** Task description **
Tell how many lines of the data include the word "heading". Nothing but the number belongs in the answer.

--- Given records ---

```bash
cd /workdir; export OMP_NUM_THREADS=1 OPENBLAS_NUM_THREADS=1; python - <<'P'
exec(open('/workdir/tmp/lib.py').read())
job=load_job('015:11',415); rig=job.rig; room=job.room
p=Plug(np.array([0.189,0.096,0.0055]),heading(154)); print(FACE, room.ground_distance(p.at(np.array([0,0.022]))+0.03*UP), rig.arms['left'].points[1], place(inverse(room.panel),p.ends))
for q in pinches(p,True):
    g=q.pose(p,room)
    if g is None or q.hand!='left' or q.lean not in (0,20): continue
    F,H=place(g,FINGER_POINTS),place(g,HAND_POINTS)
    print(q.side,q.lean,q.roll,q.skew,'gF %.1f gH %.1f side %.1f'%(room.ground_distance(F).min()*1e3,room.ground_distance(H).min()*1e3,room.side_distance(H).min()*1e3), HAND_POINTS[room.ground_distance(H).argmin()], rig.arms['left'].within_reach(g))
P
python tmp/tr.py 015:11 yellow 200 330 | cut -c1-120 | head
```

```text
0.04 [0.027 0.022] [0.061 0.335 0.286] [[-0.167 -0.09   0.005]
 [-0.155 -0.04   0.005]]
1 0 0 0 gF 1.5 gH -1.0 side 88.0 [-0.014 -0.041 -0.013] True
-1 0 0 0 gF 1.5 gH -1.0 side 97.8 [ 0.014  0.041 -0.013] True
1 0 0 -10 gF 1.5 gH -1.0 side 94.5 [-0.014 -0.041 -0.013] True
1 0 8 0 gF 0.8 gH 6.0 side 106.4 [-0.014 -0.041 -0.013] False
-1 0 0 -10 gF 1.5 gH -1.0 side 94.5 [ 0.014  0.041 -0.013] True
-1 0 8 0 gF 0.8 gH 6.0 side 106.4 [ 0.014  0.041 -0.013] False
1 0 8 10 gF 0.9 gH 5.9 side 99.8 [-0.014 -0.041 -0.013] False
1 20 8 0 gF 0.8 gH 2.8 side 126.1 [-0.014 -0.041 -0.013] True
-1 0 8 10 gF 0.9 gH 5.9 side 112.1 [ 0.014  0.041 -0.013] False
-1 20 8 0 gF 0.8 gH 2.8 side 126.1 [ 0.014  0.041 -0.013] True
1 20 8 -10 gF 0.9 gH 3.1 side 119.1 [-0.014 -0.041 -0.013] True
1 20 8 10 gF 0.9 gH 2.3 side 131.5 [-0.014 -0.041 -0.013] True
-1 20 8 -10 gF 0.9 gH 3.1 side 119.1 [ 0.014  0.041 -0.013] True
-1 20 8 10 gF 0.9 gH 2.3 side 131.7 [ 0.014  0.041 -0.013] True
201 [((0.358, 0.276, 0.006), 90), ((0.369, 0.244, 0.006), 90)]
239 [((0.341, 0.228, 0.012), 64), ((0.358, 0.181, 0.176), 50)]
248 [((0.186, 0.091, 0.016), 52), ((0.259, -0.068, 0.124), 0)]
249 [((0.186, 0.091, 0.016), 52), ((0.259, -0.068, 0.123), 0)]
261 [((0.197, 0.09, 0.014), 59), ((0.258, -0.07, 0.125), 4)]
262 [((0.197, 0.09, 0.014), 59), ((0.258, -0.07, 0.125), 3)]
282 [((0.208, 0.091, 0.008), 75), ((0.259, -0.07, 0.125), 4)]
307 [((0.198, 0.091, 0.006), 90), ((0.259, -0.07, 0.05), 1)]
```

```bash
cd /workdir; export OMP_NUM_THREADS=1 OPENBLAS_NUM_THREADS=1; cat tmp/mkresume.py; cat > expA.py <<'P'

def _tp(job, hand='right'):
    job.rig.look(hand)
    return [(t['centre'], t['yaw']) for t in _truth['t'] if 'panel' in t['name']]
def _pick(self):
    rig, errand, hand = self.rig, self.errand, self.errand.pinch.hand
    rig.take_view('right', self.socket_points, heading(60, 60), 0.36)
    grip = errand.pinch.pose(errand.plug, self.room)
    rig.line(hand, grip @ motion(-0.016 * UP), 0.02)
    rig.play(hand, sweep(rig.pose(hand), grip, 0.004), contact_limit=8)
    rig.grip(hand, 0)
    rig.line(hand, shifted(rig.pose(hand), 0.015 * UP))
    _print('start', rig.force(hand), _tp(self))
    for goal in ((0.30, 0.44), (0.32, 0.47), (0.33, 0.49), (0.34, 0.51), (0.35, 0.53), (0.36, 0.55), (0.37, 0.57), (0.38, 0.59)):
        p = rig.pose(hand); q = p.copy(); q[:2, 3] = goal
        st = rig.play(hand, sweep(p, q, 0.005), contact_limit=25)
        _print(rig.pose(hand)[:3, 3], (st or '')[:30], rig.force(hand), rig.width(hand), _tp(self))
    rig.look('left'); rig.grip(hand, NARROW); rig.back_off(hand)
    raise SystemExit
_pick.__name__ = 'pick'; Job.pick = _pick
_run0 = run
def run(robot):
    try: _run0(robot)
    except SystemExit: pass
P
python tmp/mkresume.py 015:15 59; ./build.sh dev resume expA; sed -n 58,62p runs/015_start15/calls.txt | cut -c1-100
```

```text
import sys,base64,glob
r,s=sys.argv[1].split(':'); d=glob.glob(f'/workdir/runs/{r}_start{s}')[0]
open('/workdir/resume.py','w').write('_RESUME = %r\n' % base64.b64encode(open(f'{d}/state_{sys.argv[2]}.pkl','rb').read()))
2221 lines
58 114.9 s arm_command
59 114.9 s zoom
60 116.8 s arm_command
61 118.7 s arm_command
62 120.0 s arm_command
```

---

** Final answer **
2